De pequeño tenía una pesadilla habitual: soñaba que salía de la casa en que por entonces vivía, cruzaba la calzada y subía por la calle que desembocaba en la avenida. No siempre lo hacía por el mismo motivo: unas veces iba a comprar algún capricho al otro lado del bulevar y otras salía empujado por una fuerza irresistible ajena a mí, como un viento muy fuerte que me arrastraba por la acera como una marioneta, con un hormigueo que me oprimía el pecho y la sibilina promesa de un destino. Pero había un momento en que el misterioso empuje me abandonaba y yo quedaba libre de regresar. Entonces, al embocar otra vez la bajada de vuelta, descubría horrorizado desde lo alto que mi casa estaba reducida a escombros, y sobre ellos campeaba un tropel de máquinas pintadas de amarillo.
Aquella casa era un edificio de los años 40, de bajo y dos pisos y con tres ventanas de anchura. Un ramal de la avenida se descolgaba hasta él como un tobogán, por lo que tenía buena visibilidad desde aquella altura. Era modesto pero singular en su calle, en particular porque, frente al aspecto rústico o monótono de la mayoría, tenía su fachada moldurada por sencillas cornisas, alféizares y guardapolvos, todo ello revestido de un enfoscado gris muy rugoso; pero sobre todo porque la superficie de la pared estaba animada con bandas horizontales modeladas en el cemento y pintadas de amarillo pálido, separadas entre sí por delgados surcos granates. El portal era un lugar pequeño, centralizado por un dibujo sobre el pavimento de terrazo, y de él partía la escalera con su pasamanos de madera montado sobre anillas metálicas entrelazadas de color verde. Desde el portal, las escaleras también descendían, en primer lugar a una vivienda en el bajo, y después a la planta de sótano.

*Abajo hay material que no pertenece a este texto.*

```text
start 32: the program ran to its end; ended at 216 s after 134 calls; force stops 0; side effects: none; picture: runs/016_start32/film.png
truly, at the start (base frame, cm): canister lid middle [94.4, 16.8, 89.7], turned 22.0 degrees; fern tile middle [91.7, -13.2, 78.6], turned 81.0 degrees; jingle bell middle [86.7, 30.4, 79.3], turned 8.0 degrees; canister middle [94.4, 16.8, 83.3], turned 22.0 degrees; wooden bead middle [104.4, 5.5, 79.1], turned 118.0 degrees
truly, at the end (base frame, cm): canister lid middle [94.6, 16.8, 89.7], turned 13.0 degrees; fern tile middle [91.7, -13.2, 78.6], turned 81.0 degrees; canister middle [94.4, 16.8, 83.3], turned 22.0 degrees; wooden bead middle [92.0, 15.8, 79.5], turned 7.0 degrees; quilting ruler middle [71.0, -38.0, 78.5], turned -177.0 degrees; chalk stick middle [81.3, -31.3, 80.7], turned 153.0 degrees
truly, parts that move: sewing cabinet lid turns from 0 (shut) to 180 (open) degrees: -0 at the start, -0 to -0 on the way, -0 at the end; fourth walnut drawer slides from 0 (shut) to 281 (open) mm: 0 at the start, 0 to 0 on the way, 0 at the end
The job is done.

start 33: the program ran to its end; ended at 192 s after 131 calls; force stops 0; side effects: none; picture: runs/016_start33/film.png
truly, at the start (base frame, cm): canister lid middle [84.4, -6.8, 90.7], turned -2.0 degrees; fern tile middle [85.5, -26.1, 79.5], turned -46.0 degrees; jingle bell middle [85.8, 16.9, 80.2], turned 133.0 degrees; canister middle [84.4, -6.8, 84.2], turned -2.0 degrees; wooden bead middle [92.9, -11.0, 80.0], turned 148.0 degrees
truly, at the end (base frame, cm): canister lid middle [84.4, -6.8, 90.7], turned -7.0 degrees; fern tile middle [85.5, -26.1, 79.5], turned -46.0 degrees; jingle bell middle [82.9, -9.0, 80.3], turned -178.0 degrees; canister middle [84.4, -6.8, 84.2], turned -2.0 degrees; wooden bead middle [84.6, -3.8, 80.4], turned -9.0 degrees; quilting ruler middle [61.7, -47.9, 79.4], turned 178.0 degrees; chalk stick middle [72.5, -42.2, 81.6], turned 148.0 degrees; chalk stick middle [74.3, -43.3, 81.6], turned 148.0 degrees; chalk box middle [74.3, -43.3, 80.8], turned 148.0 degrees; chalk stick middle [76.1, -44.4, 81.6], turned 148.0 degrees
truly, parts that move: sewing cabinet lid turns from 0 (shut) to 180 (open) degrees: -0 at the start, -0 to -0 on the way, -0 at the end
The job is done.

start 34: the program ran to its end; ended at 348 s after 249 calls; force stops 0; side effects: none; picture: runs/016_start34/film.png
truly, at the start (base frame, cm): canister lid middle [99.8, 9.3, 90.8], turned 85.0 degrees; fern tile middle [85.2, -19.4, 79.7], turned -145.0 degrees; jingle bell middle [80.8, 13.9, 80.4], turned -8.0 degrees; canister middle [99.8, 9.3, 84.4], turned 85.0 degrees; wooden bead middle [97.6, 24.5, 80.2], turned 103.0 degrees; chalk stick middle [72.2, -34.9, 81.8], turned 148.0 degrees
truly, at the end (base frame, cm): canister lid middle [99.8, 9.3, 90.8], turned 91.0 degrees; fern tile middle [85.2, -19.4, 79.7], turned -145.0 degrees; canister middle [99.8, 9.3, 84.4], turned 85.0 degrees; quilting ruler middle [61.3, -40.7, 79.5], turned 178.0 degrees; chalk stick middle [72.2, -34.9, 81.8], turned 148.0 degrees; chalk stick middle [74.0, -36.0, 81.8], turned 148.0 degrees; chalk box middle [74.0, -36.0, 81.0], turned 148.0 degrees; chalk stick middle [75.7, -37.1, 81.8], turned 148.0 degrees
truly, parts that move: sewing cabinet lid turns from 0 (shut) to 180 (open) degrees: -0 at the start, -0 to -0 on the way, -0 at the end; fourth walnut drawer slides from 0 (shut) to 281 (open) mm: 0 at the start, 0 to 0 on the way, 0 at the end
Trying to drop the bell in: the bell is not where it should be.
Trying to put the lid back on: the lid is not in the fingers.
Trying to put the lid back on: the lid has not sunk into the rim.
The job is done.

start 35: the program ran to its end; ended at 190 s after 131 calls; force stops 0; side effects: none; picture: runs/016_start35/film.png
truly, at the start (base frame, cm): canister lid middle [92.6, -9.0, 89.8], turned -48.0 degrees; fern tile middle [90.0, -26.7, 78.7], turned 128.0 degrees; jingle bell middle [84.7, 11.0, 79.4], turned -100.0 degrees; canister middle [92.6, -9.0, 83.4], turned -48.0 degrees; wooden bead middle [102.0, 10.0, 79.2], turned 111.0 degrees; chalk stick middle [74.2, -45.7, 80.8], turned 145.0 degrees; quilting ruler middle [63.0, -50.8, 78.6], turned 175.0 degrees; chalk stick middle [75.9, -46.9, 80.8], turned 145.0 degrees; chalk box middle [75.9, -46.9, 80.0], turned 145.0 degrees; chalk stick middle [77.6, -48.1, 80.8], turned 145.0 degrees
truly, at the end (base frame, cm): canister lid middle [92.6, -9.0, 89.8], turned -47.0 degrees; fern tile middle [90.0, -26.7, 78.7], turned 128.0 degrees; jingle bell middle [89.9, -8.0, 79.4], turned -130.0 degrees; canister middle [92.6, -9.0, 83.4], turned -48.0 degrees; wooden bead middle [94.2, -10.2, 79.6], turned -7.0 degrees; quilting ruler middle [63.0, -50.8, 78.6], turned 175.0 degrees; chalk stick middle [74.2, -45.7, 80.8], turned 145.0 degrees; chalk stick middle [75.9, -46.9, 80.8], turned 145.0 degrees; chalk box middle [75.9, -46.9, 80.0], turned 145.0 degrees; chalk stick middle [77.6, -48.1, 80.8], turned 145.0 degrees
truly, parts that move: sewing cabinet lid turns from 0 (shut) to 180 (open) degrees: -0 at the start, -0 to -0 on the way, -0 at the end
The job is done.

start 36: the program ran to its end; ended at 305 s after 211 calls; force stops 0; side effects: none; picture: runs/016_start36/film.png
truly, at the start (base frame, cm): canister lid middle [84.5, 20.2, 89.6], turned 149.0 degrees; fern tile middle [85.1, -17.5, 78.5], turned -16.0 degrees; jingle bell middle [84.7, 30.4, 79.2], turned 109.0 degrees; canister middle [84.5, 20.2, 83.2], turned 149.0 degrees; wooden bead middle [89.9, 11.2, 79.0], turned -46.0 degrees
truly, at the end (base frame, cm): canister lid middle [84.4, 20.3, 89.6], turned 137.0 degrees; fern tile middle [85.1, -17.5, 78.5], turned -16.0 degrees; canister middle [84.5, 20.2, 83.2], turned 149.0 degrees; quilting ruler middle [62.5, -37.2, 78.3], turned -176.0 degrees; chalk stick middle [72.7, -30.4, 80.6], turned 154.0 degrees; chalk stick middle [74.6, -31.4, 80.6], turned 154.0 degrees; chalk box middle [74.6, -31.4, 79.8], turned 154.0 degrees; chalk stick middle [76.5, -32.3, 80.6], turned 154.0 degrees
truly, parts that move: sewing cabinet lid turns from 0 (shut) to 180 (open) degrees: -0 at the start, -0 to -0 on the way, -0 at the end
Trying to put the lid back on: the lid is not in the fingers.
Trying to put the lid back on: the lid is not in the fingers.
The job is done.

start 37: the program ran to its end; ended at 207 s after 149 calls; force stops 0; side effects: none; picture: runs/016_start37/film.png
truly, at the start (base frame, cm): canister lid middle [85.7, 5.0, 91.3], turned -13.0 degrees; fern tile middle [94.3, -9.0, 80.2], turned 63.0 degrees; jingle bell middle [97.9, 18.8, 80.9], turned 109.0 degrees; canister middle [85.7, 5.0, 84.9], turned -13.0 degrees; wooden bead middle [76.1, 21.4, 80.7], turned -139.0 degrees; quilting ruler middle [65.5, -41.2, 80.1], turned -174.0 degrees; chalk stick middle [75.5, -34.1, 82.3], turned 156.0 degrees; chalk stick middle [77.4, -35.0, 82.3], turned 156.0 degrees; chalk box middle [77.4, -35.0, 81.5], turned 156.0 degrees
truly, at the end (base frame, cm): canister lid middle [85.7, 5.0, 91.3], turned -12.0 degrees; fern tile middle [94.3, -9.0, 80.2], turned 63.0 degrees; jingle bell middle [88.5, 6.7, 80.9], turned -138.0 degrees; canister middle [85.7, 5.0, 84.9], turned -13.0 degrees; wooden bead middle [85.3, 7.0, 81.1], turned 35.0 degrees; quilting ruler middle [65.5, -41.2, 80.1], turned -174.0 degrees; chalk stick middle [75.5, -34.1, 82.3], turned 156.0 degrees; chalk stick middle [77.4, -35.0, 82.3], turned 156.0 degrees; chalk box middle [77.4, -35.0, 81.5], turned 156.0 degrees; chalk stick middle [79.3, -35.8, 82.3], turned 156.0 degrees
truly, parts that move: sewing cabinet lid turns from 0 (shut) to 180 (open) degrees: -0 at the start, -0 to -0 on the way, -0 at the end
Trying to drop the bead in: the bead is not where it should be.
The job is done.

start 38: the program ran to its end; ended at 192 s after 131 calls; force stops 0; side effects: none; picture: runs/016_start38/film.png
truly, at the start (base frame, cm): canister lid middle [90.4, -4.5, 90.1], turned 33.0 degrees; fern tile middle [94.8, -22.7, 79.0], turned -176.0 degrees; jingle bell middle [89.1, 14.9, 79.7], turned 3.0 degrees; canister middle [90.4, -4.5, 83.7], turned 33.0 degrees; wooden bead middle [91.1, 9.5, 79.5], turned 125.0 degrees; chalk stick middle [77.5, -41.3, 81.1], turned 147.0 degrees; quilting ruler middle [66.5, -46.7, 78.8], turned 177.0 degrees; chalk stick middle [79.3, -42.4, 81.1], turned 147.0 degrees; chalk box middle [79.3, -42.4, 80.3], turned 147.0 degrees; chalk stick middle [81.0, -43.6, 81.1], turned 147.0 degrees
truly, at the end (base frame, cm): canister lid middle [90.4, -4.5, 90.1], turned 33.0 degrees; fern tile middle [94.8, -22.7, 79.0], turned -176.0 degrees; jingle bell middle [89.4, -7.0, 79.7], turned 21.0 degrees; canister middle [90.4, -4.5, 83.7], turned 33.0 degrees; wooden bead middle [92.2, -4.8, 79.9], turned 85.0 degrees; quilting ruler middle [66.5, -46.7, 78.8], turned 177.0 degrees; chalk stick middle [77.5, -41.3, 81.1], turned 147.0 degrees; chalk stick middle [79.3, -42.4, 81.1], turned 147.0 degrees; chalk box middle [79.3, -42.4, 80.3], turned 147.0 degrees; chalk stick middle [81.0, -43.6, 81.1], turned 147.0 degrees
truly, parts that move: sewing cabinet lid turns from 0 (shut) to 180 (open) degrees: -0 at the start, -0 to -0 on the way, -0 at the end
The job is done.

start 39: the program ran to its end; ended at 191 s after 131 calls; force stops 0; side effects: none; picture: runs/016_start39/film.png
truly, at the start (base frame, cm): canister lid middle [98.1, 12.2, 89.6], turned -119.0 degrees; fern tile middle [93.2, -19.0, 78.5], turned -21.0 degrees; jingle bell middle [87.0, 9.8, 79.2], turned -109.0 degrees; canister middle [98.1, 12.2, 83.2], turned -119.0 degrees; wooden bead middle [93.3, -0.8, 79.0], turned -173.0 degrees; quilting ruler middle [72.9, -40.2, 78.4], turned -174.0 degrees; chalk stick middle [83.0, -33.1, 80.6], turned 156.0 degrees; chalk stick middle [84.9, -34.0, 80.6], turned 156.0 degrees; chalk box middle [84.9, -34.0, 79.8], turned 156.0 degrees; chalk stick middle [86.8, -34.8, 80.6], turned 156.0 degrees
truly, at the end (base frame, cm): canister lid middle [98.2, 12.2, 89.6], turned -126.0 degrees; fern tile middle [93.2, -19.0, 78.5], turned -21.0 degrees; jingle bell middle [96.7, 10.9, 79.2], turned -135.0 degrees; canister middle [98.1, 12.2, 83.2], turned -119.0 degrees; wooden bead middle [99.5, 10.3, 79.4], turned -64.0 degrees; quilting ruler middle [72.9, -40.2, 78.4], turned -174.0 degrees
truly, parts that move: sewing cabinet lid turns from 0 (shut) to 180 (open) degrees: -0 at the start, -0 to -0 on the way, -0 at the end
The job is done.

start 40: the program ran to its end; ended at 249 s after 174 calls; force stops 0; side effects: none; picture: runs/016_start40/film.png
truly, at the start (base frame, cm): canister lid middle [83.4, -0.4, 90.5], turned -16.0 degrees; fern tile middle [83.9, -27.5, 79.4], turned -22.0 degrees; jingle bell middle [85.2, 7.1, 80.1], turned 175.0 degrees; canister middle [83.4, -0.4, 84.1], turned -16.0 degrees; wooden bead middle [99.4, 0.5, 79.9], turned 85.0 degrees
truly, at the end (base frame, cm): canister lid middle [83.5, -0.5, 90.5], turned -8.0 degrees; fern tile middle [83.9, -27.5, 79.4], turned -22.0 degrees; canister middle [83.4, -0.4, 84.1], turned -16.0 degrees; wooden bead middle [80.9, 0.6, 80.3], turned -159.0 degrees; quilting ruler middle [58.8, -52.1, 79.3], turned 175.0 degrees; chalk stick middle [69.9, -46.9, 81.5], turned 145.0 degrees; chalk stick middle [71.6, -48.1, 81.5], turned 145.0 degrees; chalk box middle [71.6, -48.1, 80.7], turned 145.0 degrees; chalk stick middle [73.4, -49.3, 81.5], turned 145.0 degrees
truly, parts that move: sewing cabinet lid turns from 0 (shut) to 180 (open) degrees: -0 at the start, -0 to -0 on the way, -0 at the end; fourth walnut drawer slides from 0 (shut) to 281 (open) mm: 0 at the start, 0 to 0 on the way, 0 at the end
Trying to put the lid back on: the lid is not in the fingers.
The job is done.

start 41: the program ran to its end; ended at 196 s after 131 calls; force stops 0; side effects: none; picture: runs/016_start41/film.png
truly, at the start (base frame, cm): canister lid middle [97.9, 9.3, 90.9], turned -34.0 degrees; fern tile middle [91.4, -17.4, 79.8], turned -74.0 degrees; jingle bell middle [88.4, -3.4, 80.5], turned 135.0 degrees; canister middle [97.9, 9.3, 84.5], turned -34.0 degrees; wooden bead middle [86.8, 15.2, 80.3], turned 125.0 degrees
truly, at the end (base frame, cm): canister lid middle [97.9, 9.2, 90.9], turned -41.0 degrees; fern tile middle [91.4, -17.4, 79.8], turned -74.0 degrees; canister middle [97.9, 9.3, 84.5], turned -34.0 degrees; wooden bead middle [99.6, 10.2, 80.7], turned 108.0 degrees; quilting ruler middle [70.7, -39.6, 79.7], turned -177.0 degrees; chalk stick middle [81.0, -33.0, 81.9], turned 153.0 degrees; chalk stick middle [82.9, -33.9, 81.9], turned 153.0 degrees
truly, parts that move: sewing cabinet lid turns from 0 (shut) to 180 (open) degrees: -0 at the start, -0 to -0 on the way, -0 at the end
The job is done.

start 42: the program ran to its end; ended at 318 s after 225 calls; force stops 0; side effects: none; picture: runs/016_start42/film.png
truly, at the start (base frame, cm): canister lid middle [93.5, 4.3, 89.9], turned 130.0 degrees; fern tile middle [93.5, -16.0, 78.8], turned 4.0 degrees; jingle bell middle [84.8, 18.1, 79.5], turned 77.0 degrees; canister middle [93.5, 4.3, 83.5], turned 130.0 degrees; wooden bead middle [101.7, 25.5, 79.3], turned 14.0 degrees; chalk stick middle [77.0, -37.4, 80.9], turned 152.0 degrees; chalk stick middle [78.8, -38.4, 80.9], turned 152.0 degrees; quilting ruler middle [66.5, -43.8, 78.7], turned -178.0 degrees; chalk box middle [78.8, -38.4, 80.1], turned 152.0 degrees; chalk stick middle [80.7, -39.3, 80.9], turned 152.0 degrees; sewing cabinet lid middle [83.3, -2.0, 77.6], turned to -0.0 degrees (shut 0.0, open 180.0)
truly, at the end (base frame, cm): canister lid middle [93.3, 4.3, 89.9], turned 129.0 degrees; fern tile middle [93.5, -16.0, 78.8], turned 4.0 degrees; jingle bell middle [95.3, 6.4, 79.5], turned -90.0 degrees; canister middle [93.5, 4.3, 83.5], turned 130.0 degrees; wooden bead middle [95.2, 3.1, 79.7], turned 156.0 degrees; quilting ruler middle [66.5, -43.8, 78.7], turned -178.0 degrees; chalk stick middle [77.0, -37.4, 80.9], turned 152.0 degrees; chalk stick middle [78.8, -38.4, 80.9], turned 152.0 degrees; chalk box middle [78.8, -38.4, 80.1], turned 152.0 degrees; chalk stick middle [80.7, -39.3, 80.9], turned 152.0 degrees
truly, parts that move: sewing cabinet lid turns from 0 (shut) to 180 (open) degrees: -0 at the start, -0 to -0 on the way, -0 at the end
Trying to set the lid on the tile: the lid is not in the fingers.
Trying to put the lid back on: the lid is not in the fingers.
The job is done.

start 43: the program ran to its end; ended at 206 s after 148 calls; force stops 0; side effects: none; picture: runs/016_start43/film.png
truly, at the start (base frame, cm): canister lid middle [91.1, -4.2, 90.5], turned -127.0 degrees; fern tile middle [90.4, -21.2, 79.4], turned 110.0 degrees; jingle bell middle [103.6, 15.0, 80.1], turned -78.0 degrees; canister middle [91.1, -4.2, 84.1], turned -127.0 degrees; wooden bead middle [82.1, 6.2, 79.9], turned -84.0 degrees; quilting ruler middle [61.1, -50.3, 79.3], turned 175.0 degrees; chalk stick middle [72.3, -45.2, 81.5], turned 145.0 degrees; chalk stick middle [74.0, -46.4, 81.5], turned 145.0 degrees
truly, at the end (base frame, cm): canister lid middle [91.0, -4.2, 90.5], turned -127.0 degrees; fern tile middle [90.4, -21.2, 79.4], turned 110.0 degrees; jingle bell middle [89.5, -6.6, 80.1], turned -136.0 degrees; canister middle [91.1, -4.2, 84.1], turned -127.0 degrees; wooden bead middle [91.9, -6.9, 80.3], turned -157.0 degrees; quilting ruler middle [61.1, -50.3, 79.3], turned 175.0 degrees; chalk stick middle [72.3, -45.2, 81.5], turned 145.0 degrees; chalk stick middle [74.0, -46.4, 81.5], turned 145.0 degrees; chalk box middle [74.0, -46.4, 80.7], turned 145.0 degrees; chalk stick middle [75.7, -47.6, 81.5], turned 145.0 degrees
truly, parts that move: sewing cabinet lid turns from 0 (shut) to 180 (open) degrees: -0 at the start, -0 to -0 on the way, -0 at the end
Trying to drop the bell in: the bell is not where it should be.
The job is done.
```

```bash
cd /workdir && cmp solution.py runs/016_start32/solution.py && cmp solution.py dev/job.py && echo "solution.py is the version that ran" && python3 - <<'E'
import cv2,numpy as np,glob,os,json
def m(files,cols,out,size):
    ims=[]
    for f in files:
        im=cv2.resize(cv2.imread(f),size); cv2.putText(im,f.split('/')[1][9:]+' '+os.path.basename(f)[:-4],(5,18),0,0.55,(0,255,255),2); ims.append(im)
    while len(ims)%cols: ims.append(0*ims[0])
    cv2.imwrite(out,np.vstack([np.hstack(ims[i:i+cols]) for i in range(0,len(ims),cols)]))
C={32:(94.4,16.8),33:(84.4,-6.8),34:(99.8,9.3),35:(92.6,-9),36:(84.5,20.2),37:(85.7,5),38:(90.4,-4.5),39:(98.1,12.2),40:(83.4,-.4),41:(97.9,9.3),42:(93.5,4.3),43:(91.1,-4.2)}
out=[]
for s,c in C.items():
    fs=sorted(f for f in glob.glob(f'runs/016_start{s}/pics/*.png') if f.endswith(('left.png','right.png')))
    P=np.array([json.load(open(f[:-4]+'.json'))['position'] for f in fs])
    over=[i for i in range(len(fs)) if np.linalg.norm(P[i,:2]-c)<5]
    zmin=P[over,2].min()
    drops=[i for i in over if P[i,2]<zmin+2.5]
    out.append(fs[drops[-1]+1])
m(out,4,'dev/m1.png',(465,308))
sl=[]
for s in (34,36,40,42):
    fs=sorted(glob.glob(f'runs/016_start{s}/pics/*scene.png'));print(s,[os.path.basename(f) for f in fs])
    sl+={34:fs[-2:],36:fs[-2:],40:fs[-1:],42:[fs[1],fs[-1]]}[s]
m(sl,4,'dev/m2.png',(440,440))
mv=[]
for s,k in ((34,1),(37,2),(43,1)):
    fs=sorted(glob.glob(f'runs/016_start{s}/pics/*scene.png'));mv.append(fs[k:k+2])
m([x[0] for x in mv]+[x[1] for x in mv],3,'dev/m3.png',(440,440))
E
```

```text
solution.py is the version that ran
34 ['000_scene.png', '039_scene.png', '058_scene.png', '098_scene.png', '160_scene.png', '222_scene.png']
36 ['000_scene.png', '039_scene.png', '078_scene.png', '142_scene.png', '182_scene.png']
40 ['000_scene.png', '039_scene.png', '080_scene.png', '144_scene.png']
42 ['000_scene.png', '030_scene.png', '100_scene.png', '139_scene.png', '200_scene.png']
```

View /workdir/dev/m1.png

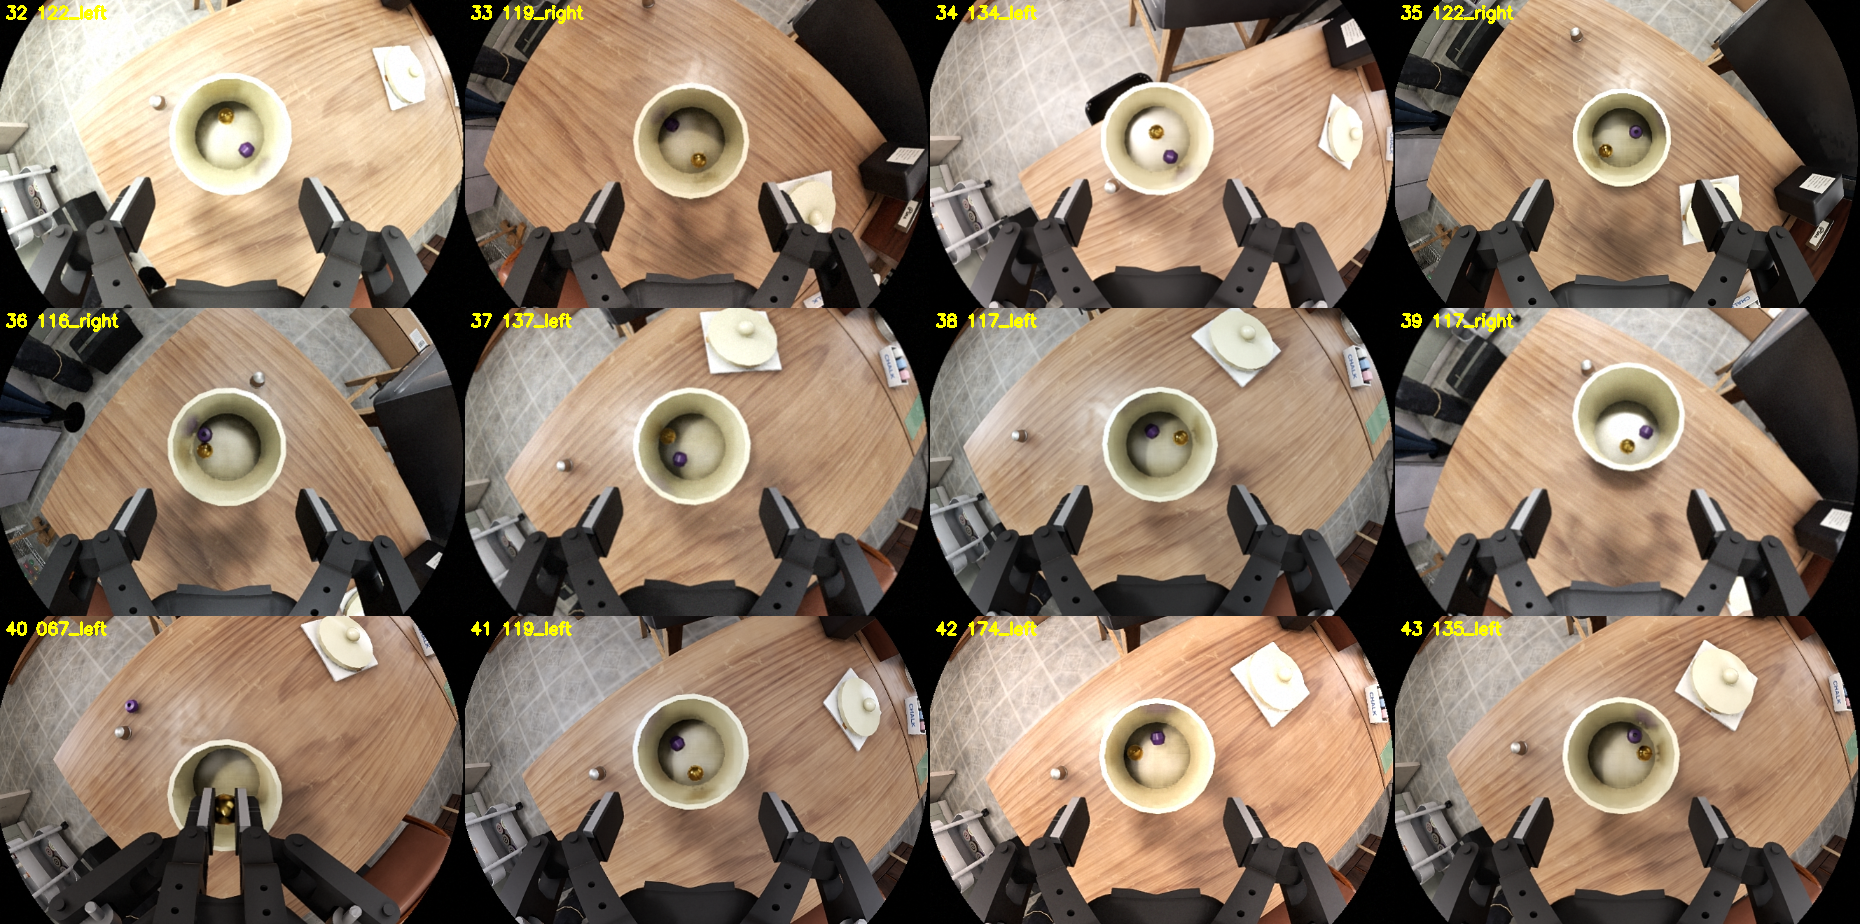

Desde este sótano podía accederse a un patio trasero, pues el nivel del suelo en la fachada posterior estaba por debajo del que correspondía a la entrada principal. Allí había dos galpones donde se almacenaba la leña de las cocinas de hierro y cuyas cubiertas planas se aprovechaban para tendal.
La propietaria del edificio vivía sola en el primero, como muchas otras ancianas en aquella calle. Era una mujer enlutada y achacosa a la que le iba al pelo el nombre de Angustias; pero no por ello le faltaban fuerzas para gobernar y disciplinar la vida de aquella comunidad, siempre inspirada por el recuerdo de un marido legendario. Pasaba los últimos años de su vida lejos de sus hijos, cuyas profesiones y familias prosperaban en el extranjero, lo cual, lejos de despertarle melancolía, le servía como prueba última del éxito de sus aspiraciones burguesas. Su vivienda era muy diferente a la mía, para empezar por aquel olor penetrante y ancestral, pero que en todo caso parecía absolutamente calculado y deseado; y para seguir por aquella singular decoración, tan extraña para mí, compuesta por delicados adornos de carga sentimental perfectamente individualizada, todos colocados estratégicamente en paredes y estanterías, rigurosamente espaciados los unos de los otros. Lejos de desagradarme, en todas mis visitas tenía la esperanza de poder coger uno de aquellos animales disecados, especialmente el pequeño cocodrilo que centelleaba desde lo alto de un armario, pero por supuesto tocar aquellos objetos estaba totalmente prohibido.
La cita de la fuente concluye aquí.